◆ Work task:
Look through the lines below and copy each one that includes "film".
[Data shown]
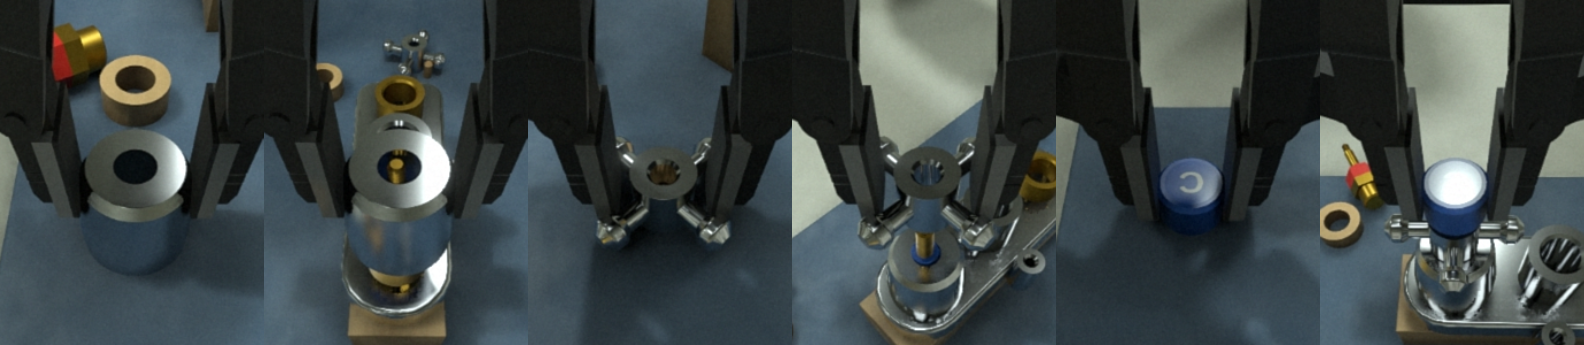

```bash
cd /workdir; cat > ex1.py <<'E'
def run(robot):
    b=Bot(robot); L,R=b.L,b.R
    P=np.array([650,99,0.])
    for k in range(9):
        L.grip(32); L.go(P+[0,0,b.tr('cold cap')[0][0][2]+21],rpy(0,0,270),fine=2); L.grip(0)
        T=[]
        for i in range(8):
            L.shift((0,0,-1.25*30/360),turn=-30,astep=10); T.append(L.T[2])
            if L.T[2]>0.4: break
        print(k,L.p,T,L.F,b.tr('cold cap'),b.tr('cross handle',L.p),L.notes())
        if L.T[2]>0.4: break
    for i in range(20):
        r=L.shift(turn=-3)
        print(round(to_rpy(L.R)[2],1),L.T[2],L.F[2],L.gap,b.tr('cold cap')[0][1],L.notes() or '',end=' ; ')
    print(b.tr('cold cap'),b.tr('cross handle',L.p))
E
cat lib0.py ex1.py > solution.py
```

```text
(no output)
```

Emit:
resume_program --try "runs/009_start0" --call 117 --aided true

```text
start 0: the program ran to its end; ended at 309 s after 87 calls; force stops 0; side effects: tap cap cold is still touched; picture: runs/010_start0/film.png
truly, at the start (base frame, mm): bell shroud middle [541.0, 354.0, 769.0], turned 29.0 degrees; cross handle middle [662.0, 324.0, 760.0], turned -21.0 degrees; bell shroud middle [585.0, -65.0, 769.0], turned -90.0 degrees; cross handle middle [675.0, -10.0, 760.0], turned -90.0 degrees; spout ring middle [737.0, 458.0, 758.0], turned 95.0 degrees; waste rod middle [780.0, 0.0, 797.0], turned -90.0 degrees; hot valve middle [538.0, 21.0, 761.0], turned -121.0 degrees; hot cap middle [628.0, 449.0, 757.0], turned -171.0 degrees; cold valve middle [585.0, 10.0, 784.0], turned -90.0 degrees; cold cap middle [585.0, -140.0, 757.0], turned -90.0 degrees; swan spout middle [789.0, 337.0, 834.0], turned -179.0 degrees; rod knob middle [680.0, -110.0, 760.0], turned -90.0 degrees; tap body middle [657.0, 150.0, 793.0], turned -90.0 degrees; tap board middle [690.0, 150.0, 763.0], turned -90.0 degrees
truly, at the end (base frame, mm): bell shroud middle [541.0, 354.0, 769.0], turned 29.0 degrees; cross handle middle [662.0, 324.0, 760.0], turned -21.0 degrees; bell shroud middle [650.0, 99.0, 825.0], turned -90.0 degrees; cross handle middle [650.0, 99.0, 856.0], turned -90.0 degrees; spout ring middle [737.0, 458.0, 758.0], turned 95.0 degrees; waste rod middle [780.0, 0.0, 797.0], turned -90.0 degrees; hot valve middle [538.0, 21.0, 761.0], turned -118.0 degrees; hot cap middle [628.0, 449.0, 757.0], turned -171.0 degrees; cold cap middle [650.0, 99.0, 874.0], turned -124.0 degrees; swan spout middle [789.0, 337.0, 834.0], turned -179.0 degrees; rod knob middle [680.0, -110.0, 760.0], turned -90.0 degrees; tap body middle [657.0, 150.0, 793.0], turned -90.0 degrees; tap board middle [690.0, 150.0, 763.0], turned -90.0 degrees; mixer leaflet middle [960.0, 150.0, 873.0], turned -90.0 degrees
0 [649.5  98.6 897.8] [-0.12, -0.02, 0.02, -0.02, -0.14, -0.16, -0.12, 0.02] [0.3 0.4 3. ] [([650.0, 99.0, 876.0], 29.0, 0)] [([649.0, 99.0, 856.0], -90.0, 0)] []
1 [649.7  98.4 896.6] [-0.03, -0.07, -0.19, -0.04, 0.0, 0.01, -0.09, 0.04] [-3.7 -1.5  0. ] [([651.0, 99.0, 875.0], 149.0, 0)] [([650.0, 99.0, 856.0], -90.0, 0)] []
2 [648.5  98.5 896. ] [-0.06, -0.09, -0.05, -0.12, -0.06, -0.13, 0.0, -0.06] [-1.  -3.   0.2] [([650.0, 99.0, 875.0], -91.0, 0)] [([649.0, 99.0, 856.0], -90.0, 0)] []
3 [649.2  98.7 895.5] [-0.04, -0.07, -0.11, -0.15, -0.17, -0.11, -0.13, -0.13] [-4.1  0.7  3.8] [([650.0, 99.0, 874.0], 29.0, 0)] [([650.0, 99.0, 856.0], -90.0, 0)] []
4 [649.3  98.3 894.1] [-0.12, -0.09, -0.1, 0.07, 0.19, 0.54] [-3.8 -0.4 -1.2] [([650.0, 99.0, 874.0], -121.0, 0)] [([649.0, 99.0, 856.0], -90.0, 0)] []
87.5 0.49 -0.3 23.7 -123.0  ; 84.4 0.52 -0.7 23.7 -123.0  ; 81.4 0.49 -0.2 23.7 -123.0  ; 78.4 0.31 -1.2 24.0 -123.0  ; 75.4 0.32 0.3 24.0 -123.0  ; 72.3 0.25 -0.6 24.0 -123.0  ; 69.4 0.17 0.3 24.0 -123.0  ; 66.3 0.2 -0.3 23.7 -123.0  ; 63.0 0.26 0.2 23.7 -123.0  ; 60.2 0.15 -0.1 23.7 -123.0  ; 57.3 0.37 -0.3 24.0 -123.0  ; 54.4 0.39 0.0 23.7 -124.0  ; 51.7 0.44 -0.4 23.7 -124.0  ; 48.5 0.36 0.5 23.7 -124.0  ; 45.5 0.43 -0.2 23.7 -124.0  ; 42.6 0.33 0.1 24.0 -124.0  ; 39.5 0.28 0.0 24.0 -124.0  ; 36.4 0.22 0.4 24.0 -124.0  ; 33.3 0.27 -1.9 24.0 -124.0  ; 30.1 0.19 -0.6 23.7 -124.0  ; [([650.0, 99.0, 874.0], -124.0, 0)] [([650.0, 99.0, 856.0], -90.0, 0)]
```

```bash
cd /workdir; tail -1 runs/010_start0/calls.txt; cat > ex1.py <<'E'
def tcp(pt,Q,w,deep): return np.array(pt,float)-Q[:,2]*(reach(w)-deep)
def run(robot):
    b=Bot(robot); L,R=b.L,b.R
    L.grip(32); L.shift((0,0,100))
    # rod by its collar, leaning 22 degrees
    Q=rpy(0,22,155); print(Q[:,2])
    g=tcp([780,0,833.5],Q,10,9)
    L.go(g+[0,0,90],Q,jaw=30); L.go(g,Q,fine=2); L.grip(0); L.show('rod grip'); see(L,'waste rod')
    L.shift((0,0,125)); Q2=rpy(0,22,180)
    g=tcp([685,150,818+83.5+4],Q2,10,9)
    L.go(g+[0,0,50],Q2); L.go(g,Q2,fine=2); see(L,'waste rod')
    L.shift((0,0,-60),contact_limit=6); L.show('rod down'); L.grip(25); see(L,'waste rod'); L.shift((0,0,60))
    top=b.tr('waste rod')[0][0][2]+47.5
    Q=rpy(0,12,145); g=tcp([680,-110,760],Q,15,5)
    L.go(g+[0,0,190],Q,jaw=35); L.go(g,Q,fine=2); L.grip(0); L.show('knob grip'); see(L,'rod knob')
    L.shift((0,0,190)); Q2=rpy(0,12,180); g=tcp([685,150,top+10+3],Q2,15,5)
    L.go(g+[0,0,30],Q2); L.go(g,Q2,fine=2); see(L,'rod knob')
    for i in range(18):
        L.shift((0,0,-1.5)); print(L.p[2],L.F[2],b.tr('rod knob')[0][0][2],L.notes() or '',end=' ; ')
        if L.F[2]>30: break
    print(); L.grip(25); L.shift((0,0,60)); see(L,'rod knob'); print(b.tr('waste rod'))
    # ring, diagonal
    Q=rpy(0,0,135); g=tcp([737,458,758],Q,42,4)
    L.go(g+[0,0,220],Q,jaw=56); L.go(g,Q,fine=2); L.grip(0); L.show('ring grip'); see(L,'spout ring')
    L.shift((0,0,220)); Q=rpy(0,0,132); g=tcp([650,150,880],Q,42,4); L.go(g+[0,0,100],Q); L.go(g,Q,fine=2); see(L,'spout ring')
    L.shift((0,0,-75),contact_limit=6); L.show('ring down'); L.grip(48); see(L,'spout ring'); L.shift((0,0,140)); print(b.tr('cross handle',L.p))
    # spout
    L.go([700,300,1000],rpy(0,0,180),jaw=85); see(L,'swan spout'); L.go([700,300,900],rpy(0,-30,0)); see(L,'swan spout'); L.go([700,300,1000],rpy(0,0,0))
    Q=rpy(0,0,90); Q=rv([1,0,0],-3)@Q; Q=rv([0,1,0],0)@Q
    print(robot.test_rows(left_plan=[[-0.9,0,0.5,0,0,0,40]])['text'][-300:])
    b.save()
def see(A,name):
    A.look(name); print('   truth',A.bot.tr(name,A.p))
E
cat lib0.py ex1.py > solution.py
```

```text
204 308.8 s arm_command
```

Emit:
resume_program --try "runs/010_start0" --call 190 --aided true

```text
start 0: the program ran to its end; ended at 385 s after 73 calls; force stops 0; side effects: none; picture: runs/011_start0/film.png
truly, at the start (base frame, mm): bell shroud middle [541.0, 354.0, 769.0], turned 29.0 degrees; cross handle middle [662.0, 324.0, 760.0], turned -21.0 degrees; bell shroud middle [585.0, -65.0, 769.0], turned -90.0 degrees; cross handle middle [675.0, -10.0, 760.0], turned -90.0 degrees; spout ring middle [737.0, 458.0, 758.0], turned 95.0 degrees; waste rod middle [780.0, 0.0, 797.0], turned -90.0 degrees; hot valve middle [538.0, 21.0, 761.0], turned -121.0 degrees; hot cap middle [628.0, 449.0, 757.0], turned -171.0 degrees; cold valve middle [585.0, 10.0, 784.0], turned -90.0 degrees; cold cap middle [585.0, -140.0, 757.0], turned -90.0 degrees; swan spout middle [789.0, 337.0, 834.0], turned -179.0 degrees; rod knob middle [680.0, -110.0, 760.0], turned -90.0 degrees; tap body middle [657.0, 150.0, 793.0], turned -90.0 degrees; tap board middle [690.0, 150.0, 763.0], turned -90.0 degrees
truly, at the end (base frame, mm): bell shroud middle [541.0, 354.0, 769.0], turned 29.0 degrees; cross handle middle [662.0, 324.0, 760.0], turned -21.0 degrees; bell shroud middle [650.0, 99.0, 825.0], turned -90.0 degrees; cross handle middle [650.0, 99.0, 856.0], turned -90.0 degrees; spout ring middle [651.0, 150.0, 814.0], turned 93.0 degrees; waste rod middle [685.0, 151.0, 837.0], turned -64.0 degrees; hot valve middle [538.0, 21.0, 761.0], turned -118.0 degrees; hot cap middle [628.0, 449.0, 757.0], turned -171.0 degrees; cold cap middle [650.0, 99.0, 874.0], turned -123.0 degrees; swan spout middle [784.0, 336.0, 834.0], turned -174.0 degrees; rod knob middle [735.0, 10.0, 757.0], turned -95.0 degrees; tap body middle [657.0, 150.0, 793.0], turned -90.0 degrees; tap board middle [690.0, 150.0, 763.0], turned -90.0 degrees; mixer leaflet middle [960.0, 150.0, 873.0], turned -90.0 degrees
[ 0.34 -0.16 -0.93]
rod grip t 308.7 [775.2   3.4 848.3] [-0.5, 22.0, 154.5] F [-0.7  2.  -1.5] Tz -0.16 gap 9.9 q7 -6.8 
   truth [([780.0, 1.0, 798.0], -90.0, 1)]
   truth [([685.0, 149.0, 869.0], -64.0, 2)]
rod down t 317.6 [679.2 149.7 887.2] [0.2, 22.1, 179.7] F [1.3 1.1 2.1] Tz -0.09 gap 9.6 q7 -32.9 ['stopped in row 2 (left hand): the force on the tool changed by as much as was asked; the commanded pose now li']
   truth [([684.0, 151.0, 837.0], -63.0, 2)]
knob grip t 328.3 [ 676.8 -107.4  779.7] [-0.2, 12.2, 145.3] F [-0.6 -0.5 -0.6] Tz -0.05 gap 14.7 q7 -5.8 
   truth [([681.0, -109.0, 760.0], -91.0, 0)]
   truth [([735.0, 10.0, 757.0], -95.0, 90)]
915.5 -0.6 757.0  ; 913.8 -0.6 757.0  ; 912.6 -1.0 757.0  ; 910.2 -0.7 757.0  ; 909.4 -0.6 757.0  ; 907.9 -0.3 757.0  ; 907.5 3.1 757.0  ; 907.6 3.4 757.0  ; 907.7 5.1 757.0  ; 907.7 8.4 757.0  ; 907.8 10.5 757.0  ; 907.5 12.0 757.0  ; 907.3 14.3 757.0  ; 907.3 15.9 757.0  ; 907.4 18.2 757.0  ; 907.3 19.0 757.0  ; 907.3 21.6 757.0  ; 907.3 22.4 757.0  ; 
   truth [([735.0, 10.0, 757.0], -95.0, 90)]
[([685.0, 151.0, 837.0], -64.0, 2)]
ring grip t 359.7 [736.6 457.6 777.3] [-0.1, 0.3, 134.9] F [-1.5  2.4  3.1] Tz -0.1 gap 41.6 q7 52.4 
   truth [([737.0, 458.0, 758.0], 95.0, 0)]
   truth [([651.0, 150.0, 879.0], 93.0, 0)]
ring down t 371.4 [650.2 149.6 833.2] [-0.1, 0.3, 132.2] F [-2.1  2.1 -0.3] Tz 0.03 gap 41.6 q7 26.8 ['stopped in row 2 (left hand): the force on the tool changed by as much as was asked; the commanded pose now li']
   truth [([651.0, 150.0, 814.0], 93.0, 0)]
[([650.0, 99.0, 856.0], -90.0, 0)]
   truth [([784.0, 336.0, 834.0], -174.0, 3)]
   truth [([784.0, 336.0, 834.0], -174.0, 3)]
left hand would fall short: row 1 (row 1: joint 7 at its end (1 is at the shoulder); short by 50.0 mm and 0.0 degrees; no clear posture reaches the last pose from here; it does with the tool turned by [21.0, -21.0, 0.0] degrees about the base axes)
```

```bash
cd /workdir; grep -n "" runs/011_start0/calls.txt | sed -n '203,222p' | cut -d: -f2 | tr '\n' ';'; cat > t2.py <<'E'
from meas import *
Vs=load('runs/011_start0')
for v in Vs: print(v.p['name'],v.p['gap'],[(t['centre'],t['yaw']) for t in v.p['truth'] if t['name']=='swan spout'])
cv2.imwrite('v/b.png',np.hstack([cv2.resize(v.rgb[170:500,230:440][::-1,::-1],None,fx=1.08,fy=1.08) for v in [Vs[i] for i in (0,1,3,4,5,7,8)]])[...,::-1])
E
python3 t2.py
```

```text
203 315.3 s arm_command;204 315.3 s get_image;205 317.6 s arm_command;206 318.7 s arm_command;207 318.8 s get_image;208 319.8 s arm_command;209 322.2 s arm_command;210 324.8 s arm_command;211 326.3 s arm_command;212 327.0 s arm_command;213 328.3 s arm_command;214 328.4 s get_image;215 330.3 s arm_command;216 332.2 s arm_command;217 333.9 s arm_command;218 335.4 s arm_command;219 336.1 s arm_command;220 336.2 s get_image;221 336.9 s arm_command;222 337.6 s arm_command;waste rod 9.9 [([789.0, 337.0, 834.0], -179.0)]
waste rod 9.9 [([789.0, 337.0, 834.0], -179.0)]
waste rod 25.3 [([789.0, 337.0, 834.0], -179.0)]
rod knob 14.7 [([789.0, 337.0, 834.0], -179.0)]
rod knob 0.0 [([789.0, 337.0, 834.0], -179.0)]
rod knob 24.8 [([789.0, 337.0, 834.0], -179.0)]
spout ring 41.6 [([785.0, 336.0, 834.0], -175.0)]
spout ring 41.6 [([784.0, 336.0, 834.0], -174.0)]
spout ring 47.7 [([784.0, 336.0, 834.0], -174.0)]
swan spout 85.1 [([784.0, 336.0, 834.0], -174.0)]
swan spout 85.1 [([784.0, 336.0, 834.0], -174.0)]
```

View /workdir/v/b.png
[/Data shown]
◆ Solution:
start 0: the program ran to its end; ended at 309 s after 87 calls; force stops 0; side effects: tap cap cold is still touched; picture: runs/010_start0/film.png
start 0: the program ran to its end; ended at 385 s after 73 calls; force stops 0; side effects: none; picture: runs/011_start0/film.png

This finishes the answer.